CAPE CANAVERAL, FLORIDA – An asteroid that exploded last year over Chelyabinsk, Russia, leaving more than 1,000 people injured by flying glass and debris, collided with another asteroid before hitting Earth, new research by scientists shows.
Analysis of a mineral called jadeite that was embedded in fragments recovered after the explosion show that the asteroid’s parent body struck a larger asteroid at a relative speed of some 3,000 mph (4,800 kph).
“This impact might have separated the Chelyabinsk asteroid from its parent body and delivered it to the Earth,” lead researcher Shin Ozawa, with the University of Tohoku, wrote in a paper published in the journal Scientific Reports.
The discovery is expected to give scientists more insight into how an asteroid may end up on a collision course with Earth. Scientists suspect the collision happened 290 million years ago.
Analysis of recovered Chelyabinsk meteorites revealed an unusual form of jadeite entombed inside glassy materials known as shock veins, which form after rock crashes, melts and resolidifies.

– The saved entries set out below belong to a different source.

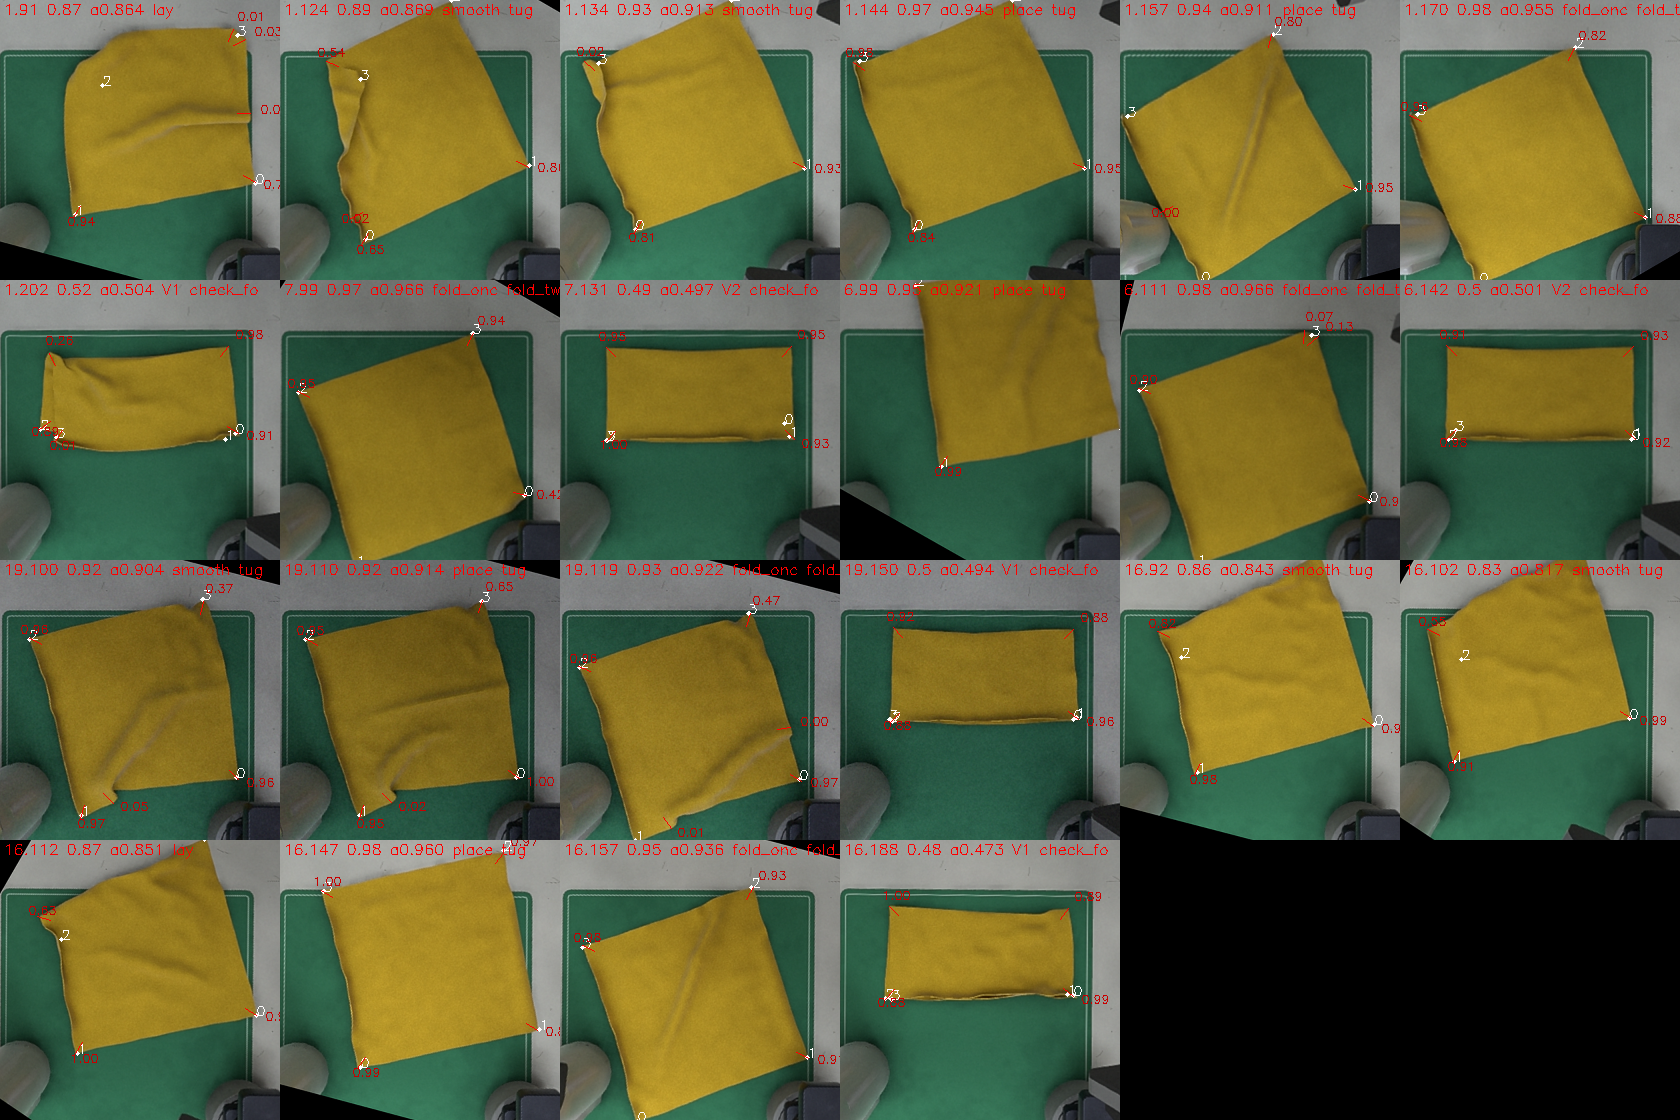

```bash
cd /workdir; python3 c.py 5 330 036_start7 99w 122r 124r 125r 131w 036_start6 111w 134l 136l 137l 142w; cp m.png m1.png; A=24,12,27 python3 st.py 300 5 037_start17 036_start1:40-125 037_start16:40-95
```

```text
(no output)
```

Jadeite, which is one of the minerals in the gemstone jade, forms only under extreme pressure and high temperature. The form of jadeite found in the Chelyabinsk meteorites indicates that the asteroid’s parent body hit another asteroid that was at least 492 feet (150 meters) in diameter.
In an email, Ozawa described the Chelyabinsk meteorite as “a unique sample.”
“It is a near-Earth object that actually hit the Earth, and its trajectory was well-recorded,” Ozawa wrote.